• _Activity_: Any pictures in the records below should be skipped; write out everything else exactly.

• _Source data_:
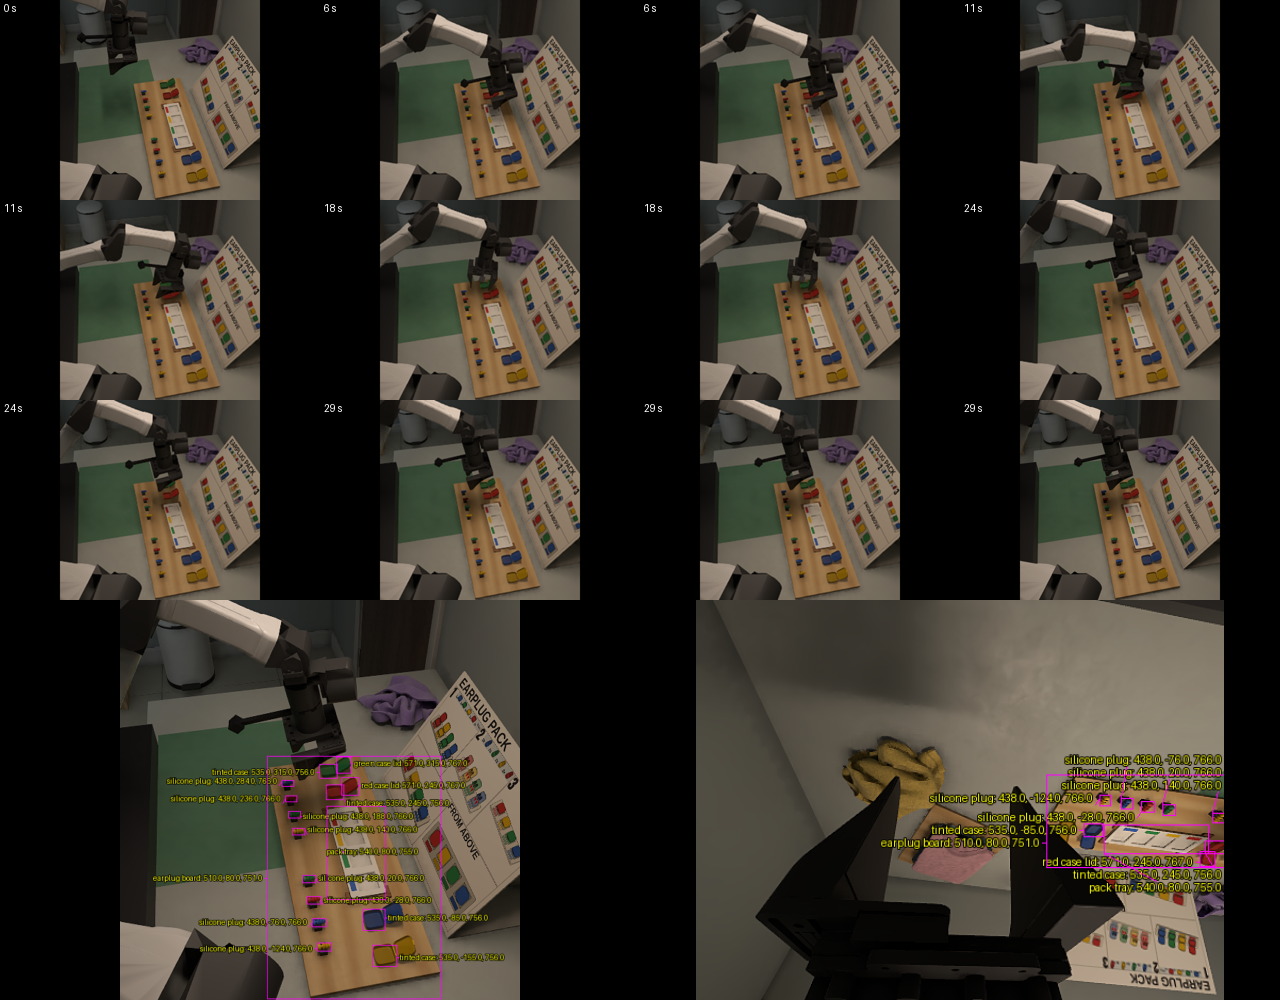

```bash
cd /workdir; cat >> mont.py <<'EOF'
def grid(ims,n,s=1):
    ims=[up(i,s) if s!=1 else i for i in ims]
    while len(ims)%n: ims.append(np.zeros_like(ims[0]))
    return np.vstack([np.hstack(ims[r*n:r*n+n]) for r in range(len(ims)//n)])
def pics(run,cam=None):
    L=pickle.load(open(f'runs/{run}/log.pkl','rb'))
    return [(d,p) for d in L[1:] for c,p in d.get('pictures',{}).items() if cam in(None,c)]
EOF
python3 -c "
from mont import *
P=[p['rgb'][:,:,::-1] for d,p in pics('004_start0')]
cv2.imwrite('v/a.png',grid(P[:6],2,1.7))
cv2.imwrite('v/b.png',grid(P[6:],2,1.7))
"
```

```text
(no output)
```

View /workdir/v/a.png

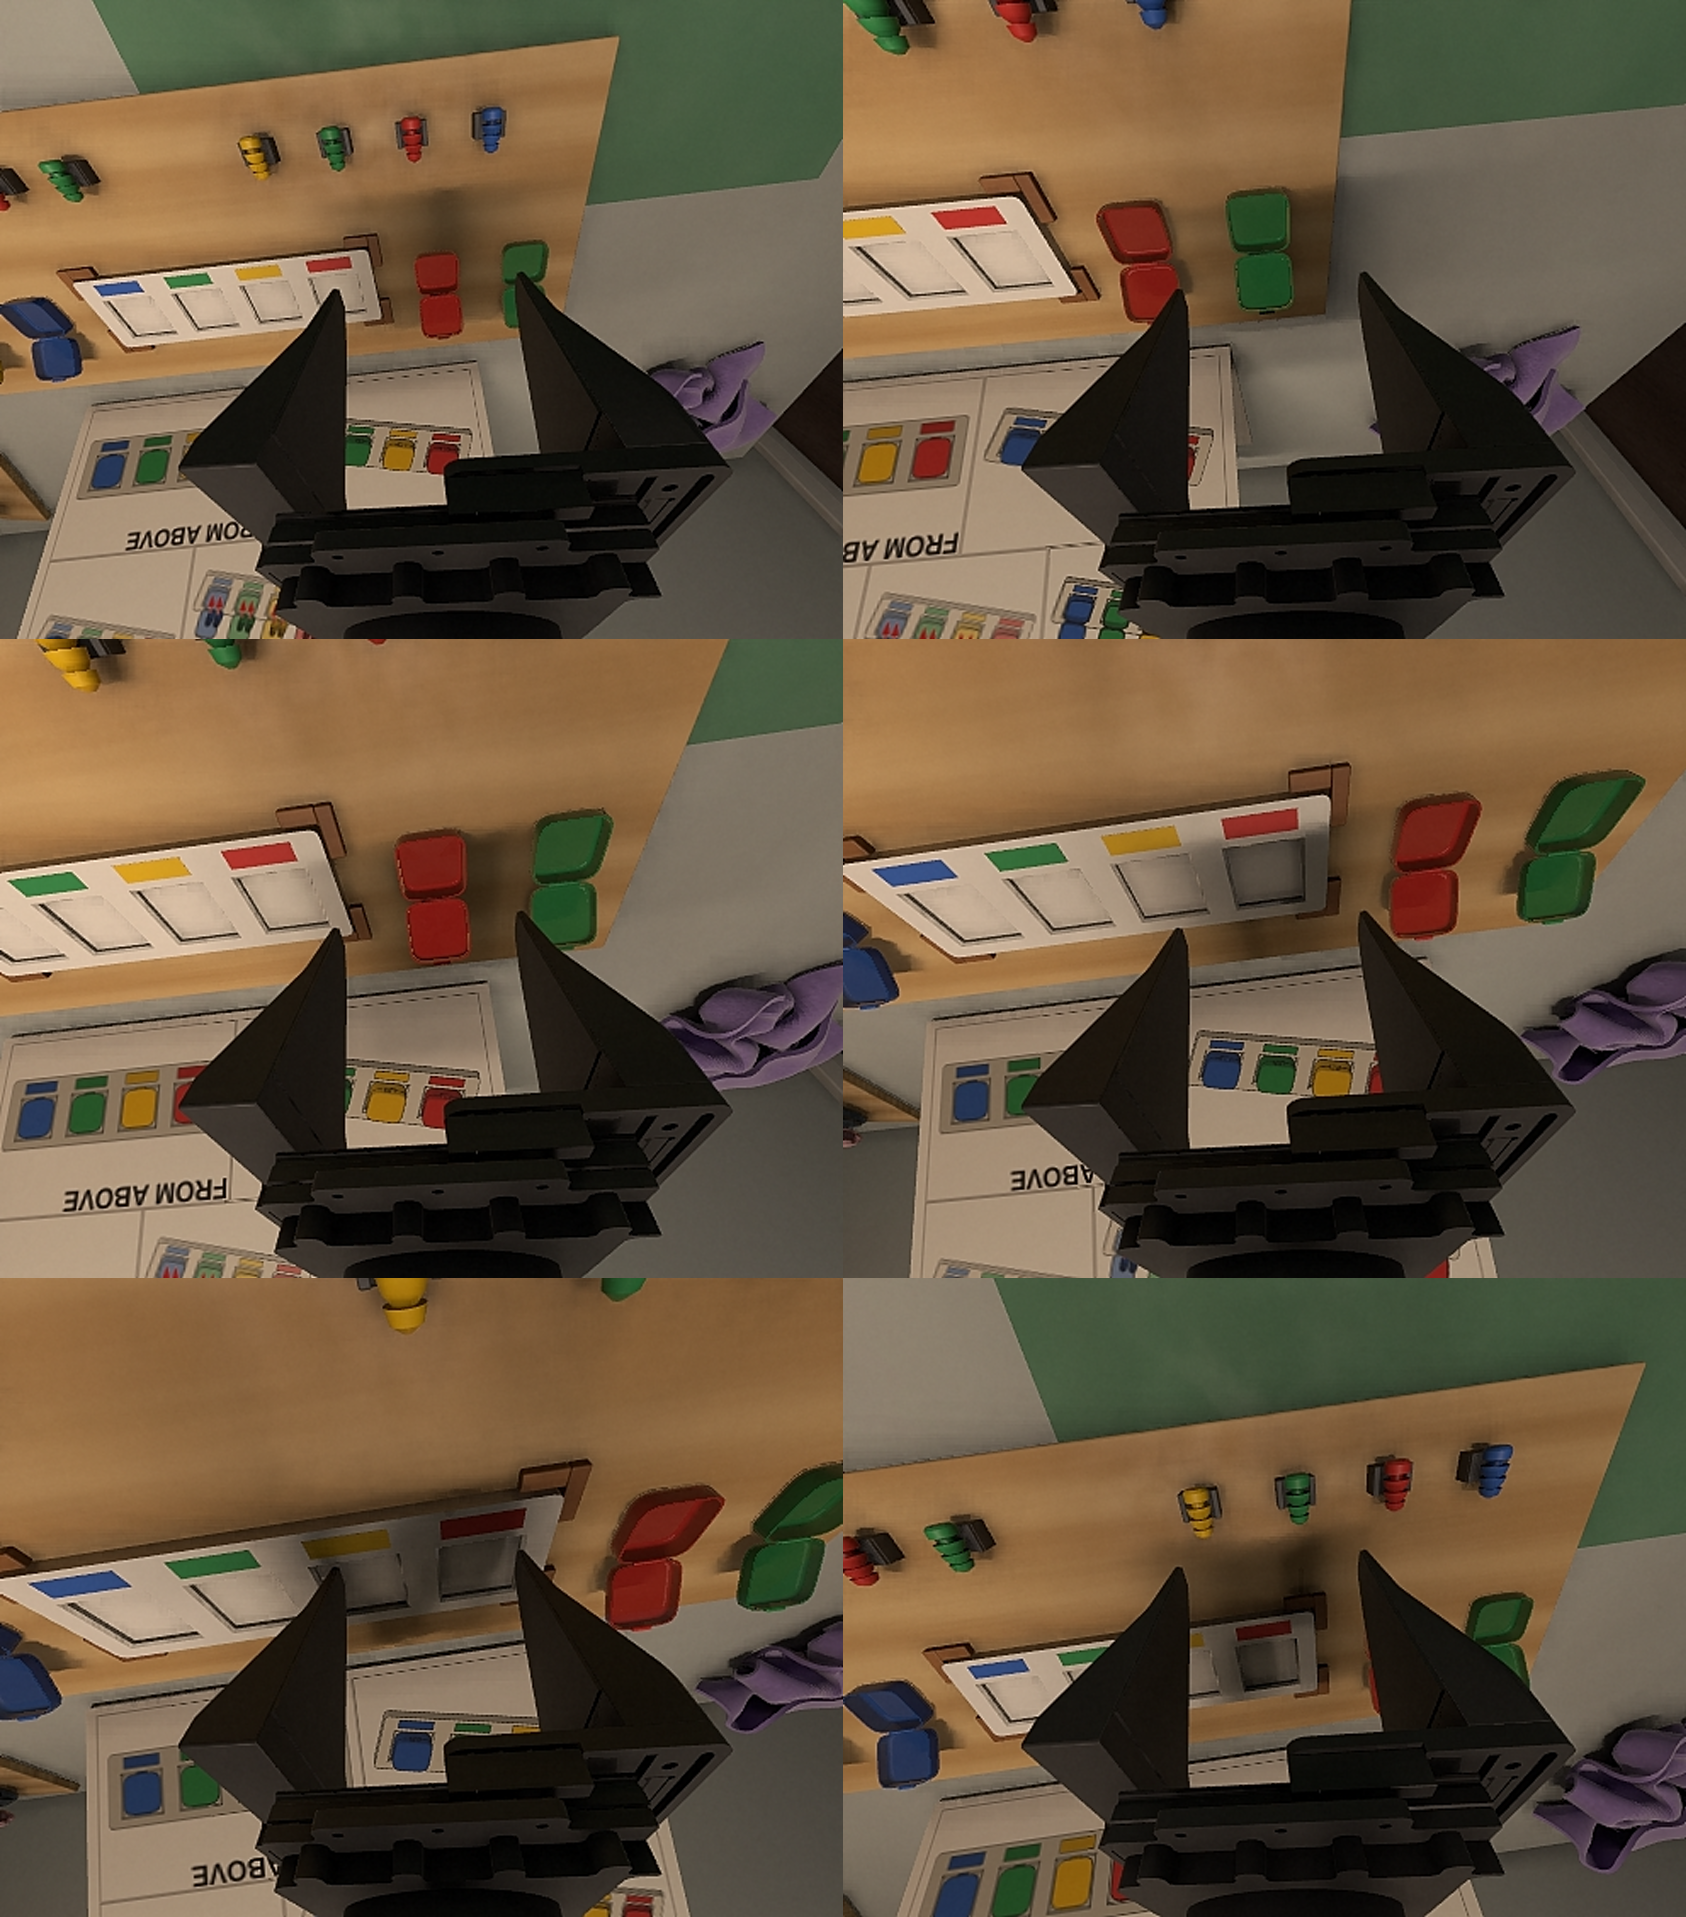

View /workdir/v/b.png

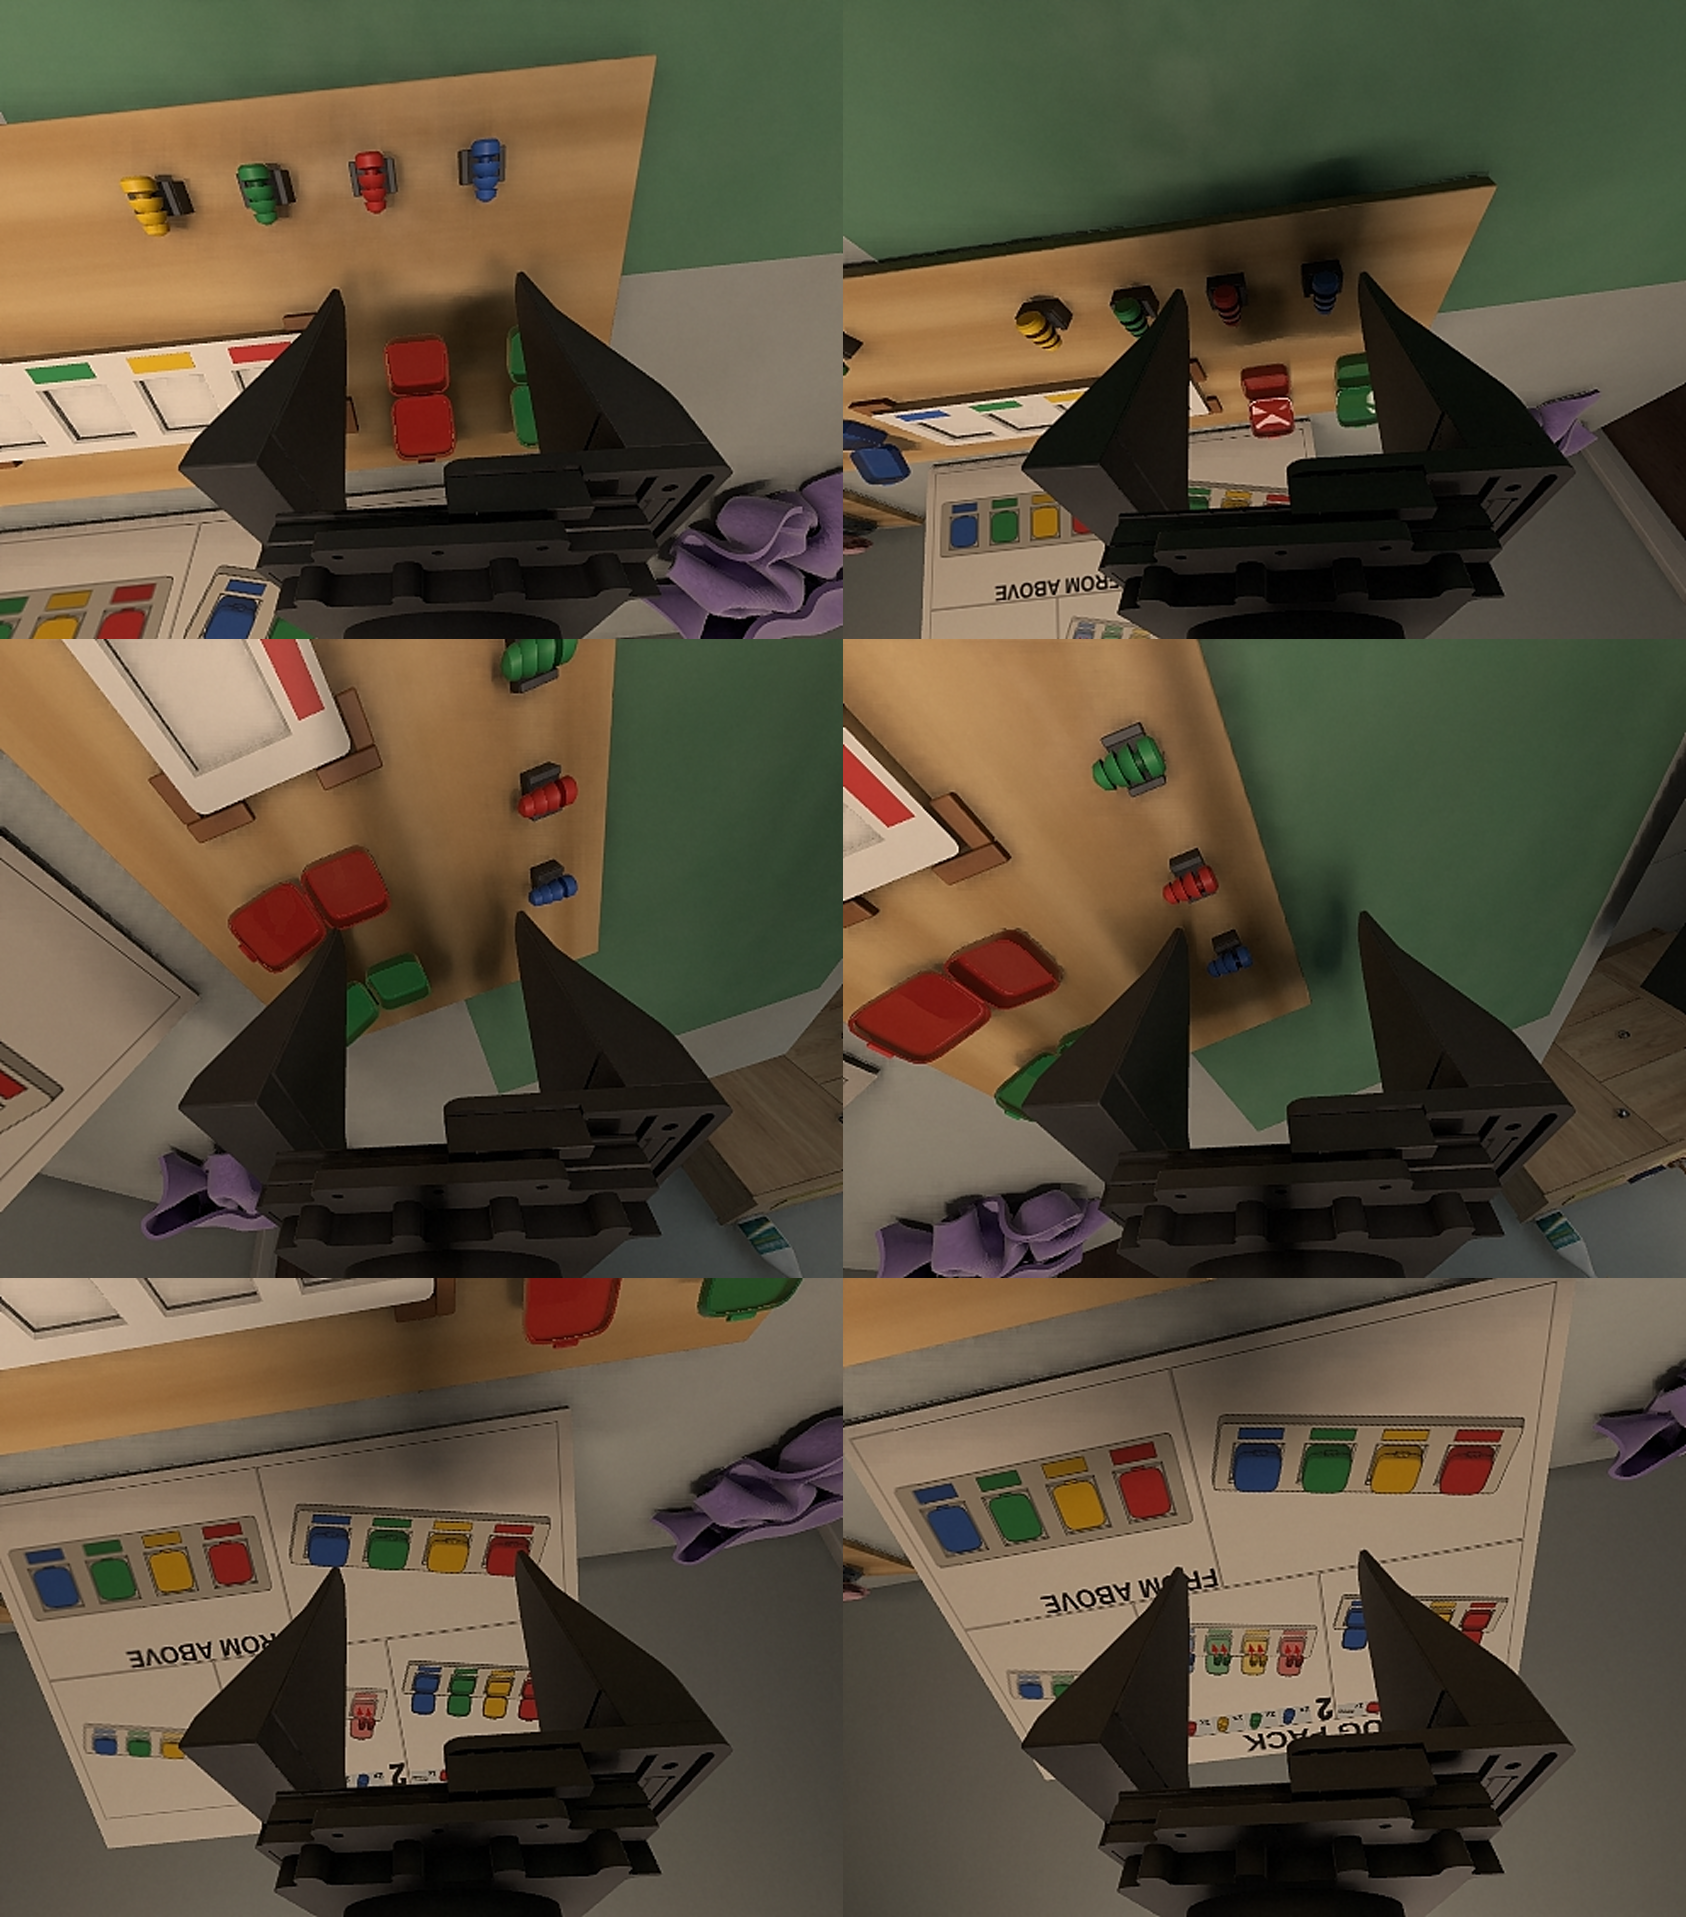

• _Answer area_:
```bash
cd /workdir; cat >> mont.py <<'EOF'
def grid(ims,n,s=1):
    ims=[up(i,s) if s!=1 else i for i in ims]
    while len(ims)%n: ims.append(np.zeros_like(ims[0]))
    return np.vstack([np.hstack(ims[r*n:r*n+n]) for r in range(len(ims)//n)])
def pics(run,cam=None):
    L=pickle.load(open(f'runs/{run}/log.pkl','rb'))
    return [(d,p) for d in L[1:] for c,p in d.get('pictures',{}).items() if cam in(None,c)]
EOF
python3 -c "
from mont import *
P=[p['rgb'][:,:,::-1] for d,p in pics('004_start0')]
cv2.imwrite('v/a.png',grid(P[:6],2,1.7))
cv2.imwrite('v/b.png',grid(P[6:],2,1.7))
"
```

```text
(no output)
```

View /workdir/v/a.png


View /workdir/v/b.png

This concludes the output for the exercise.